Quem comete o
crime de desviar energia elétrica por meio de ligação clandestina, os famosos
"gatos", precisa saber que o jogo mudou. A Lei nº 15.397/2026, já em
vigor, aumentou a pena para esse delito e determina que qualquer decisão sobre
soltura ou fiança passe pelo crivo de um juiz, não mais da autoridade policial,
como o delegado, por exemplo.
A mudança é
fácil de entender: antes, o furto simples de energia tinha pena de um a quatro
anos de prisão; agora, a pena passou para um a seis anos, além de multa. Com o
aumento da pena máxima para mais de quatro anos, a autoridade policial não pode
mais arbitrar fiança no momento da prisão em flagrante.
Embora o crime
continue sendo juridicamente afiançável, a análise e eventual concessão da
fiança passaram a ser de competência exclusiva do Poder Judiciário. Na prática,
isso torna a responsabilização mais rigorosa e reforça o combate ao furto de
energia.
O Código Penal
equipara a energia elétrica — e qualquer outra forma de energia com valor
econômico — a coisa móvel. Por isso, o desvio por ligação clandestina, sem
passar pelo sistema regular de medição, pode configurar furto. Já a adulteração
do medidor para registrar consumo inferior ao real pode, conforme as
circunstâncias, ser enquadrada como estelionato, segundo entendimento do
Superior Tribunal de Justiça.
O agravamento
dessa punição chega em um momento em que o furto de energia impõe ao setor
elétrico brasileiro um prejuízo bilionário.
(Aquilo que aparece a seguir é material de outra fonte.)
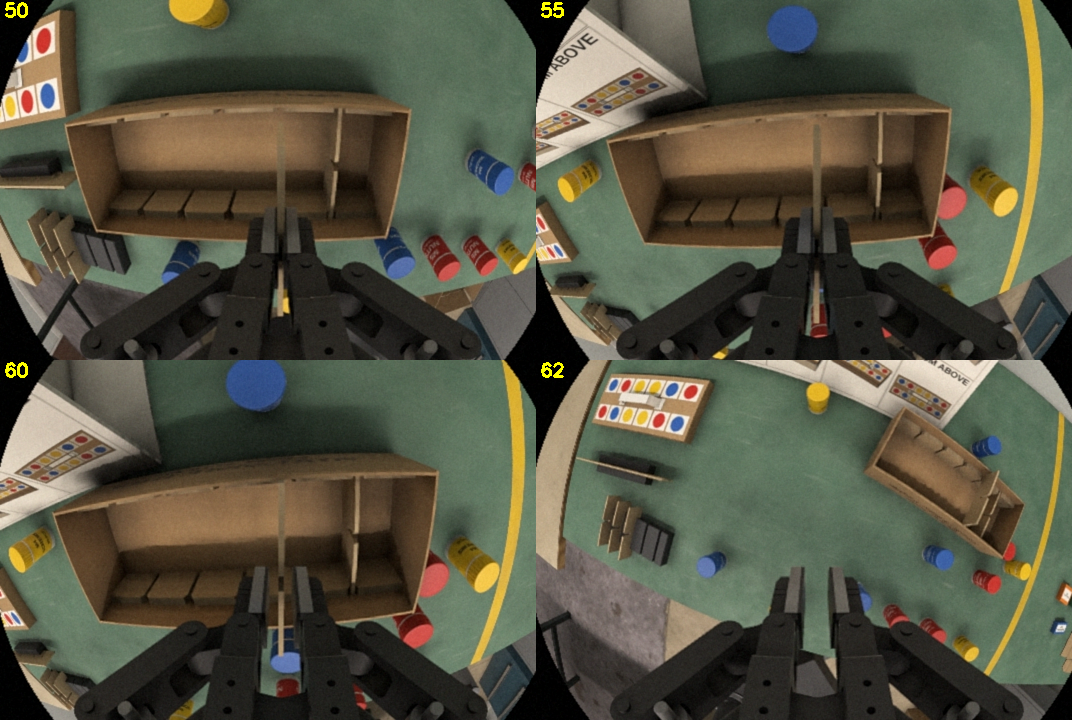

Segundo a Associação Brasileira de
Distribuidores de Energia Elétrica (Abradee), em dados apresentados à Câmara
dos Deputados, as distribuidoras registraram R$ 11,3 bilhões em perdas com
furtos e fraudes em 2025, dos quais cerca de R$ 7,8 bilhões foram repassados às
tarifas e, portanto, pagos por todos os consumidores.
Levantamento
da ANEEL (Agência Nacional de Energia Elétrica) indica que as perdas não
técnicas somaram R$ 11,5 bilhões no ano passado — o equivalente a 7,1% de toda
a eletricidade produzida no país, energia suficiente para abastecer o Brasil
por 26 dias. Na prática, as ligações irregulares elevaram a conta de luz em
quase 3% em 2025, segundo a Abradee.
E por que isso
importa tanto? Porque o "gato" não é apenas um crime que causa
prejuízo econômico, é muito perigoso. Quem interfere na rede sem autorização ou
conhecimento técnico pode provocar choques elétricos, incêndios, danos a
equipamentos e até apagões que atingem um bairro inteiro ou serviços essenciais,
como hospitais e o abastecimento de água. O risco vale para quem faz a ligação
e todos ao redor, além das equipes da CPFL que precisam intervir nesses
medidores.
Para reduzir
as irregularidades, a companhia aposta em um trabalho que combina tecnologia,
inteligência artificial e fiscalização. Entre as soluções usadas estão robustos
investimentos em sistemas de medição e monitoramento, caixas de proteção em
unidades reincidentes, medidores instalados em locais protegidos e, em
determinados segmentos, conjuntos blindados com leitura externa e
acompanhamento remoto. A identificação dos desvios é constatada por meio de
inspeções de campo, análises técnicas, modelos estatísticos e denúncias
anônimas feitas pela população e, quando necessário, operações conjuntas com
autoridades policiais.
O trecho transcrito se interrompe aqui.